What I find ironic though is that a charity like Goodwill has no problem paying its executives outrageous six figure salaries while being less than charitable when it comes to its own workforce.  In 2009, I penned an article titled: "The Not So Good Will of Goodwill of Central Indiana" in which I examined salaries of the local branch of the charity:
Today I examine Goodwill Industries of Central Indiana, Inc. According to the company's 2008 tax return, $33,947,162 was spent on salaries and benefits for officers and employees. This was out of a total revenue of $58,142,665. Thus, over 58% of the revenue received by Goodwill Industries goes to income and benefits for officers and employees. That's not even counting other administrative expenses. James McClelland, President and CEO of Goodwill pulls down $393,990 according to the company's 2008 report. Other officers/top employees' compensation include Daniel J. Riley $199,240, Keith Reissaus $167,316, Kent Kramer $190,132, Cindy Graham $154,084, James Humphrey, $169,529, and Linda Brimmer $166,275.
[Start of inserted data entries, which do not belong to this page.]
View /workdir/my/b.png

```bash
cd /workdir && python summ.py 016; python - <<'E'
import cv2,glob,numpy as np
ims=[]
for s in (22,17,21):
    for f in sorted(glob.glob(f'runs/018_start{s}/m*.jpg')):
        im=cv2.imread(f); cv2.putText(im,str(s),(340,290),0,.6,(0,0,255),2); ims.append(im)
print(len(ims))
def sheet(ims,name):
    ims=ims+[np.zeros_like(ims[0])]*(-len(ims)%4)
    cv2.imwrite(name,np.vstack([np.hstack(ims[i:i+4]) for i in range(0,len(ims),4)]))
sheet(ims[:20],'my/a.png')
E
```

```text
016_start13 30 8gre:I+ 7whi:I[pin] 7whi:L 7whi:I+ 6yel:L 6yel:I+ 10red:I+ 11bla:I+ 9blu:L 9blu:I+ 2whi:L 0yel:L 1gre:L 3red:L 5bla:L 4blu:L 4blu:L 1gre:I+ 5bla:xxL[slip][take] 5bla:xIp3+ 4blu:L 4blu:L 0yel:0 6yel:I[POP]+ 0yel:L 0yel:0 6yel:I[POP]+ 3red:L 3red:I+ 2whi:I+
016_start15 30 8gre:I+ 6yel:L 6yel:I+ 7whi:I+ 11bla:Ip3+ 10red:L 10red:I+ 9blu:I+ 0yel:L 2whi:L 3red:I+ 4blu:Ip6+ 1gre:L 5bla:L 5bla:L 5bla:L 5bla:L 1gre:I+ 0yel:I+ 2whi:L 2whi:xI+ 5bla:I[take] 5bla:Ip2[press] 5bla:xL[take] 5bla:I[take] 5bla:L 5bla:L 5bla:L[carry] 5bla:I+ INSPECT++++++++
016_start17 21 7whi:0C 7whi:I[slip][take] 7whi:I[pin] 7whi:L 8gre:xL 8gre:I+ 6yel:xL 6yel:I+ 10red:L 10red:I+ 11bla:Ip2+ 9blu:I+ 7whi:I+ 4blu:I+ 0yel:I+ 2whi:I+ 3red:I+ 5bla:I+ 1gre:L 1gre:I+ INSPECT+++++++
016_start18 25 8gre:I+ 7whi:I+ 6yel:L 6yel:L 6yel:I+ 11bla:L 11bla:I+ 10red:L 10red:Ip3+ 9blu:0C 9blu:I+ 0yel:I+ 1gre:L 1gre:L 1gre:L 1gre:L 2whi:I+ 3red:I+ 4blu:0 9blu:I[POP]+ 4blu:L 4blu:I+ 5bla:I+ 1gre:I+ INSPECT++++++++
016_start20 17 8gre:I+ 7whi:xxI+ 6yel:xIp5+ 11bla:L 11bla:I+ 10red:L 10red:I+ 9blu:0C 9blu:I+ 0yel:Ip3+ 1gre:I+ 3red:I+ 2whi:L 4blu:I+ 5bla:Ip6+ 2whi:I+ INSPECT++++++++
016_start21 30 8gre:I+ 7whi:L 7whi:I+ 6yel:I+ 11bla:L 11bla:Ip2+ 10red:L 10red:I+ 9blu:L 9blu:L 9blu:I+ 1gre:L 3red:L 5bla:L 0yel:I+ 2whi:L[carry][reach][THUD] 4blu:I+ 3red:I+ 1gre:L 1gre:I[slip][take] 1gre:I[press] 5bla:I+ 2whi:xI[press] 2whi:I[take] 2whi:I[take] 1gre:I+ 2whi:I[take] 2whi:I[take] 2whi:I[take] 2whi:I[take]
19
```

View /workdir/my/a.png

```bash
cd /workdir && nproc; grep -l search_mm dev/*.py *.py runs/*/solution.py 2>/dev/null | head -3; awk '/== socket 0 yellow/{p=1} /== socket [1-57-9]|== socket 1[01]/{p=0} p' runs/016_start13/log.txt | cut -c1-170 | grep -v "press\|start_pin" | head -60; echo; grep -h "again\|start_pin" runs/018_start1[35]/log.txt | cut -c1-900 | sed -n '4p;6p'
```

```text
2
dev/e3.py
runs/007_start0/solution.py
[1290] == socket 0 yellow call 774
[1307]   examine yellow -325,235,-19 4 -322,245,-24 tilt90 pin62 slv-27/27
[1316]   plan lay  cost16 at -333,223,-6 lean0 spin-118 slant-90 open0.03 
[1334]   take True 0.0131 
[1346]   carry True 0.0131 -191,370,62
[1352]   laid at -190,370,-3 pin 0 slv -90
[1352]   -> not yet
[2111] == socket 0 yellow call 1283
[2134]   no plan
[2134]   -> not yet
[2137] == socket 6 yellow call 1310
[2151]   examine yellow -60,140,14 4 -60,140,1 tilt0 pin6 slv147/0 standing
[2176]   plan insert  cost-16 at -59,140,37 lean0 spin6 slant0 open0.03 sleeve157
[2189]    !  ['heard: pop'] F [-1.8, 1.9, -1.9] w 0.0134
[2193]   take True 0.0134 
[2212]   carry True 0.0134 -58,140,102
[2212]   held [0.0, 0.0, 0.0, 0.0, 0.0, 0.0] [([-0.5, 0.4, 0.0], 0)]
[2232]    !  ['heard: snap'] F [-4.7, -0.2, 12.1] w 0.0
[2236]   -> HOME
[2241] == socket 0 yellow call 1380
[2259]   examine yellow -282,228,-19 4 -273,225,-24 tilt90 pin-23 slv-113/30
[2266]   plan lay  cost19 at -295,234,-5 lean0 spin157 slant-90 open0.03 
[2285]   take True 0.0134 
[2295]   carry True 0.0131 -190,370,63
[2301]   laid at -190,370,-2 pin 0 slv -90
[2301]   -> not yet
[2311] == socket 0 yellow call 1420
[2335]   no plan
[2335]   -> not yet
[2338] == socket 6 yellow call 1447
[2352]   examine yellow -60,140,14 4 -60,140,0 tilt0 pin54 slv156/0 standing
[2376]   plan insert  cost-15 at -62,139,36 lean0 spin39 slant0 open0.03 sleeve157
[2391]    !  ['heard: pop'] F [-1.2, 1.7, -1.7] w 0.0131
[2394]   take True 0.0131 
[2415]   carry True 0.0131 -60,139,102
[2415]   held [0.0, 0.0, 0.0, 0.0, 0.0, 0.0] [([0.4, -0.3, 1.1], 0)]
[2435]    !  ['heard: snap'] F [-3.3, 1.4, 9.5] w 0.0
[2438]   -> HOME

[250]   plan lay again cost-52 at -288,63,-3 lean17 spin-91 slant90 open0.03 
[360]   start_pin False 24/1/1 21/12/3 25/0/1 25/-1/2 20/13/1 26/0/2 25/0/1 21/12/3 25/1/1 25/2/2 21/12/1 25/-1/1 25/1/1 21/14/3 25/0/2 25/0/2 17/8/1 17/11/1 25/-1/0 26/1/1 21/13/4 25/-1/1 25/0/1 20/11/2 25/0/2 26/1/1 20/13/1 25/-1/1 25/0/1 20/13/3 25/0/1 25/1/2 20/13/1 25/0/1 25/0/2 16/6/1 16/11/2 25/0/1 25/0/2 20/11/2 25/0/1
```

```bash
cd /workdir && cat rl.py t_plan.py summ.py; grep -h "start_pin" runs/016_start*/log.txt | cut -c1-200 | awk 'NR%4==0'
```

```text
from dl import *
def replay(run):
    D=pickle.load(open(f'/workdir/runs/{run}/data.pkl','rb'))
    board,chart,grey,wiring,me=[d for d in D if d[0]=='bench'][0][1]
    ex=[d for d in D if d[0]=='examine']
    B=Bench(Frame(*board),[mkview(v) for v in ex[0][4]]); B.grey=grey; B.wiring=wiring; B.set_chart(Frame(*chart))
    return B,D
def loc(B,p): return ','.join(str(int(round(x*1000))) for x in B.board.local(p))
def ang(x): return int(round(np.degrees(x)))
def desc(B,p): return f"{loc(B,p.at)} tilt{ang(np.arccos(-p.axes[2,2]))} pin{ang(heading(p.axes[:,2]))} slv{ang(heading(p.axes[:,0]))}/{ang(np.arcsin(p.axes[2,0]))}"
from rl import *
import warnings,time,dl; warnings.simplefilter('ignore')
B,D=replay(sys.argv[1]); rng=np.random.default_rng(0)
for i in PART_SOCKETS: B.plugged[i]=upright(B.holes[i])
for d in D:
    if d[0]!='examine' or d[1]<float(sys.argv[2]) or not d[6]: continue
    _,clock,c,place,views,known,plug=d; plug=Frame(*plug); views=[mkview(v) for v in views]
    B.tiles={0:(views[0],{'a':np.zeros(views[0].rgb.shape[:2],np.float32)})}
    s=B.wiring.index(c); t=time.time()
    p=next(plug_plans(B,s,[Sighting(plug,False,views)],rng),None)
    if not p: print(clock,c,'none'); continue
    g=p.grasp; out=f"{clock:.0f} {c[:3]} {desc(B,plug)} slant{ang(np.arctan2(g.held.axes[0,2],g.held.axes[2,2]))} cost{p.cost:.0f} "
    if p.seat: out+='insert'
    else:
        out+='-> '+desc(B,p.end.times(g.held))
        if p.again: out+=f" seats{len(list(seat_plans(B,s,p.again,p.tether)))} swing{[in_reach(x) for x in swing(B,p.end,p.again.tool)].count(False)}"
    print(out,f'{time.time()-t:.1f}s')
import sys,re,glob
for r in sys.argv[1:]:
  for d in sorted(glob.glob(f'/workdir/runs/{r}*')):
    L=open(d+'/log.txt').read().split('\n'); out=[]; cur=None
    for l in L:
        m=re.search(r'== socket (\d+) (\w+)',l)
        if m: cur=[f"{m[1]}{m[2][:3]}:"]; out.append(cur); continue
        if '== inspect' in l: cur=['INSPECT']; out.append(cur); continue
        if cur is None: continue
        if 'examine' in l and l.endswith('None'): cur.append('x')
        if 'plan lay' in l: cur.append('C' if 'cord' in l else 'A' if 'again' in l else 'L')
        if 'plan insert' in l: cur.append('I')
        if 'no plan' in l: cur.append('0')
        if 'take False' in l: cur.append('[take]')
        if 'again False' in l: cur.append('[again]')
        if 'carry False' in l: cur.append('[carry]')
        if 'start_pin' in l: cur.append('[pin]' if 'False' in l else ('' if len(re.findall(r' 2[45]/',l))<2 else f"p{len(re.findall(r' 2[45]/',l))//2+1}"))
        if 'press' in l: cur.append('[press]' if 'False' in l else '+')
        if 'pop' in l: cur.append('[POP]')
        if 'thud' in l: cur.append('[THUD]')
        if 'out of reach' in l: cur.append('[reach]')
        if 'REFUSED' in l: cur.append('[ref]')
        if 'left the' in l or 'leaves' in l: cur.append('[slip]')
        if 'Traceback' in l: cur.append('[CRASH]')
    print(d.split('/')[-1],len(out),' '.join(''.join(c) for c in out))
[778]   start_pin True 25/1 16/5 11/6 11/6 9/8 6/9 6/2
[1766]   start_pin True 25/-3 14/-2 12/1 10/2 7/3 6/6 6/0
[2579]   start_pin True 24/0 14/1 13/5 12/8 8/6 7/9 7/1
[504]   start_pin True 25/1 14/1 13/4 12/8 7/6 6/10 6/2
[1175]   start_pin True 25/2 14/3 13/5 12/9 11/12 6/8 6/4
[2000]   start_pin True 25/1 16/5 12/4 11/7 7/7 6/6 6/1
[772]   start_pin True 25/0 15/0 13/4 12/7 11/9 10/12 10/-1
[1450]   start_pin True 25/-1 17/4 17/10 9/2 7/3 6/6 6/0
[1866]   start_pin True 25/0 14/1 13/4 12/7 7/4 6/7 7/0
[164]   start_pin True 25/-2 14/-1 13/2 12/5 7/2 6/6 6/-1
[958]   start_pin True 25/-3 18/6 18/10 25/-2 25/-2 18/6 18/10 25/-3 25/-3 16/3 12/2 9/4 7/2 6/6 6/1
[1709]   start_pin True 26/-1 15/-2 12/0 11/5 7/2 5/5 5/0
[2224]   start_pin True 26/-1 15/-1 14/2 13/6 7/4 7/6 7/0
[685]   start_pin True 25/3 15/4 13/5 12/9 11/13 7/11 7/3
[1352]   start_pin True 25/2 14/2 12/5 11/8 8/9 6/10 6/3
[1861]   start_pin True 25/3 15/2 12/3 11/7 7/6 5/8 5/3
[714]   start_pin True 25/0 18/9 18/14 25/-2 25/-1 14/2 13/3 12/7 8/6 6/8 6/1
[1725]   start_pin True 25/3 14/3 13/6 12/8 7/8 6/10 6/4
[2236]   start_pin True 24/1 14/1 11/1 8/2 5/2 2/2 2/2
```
Goodwill Industries of Central Indiana has stashed away $20,800,485 in assets according to the company's 2008 tax return.

4 comments:

guy77money said...

That was 5 years ago. How much have they raised their salaries and compensation in the last five years.

Paul K. Ogden said...

Good question, Guy77money.

Nicolas Martin said...

The YMCA also need scrutiny. The membership fee in Indy is so high for low-income people that it virtually precludes their membership. In what way does it qualify as a charitable organization?

Cheryl said...

According to the organizations 2011 Form 990 the current CEO makes $442,644. That is outrageous! I don't think I will drop off my donations to Goodwill tonight after all!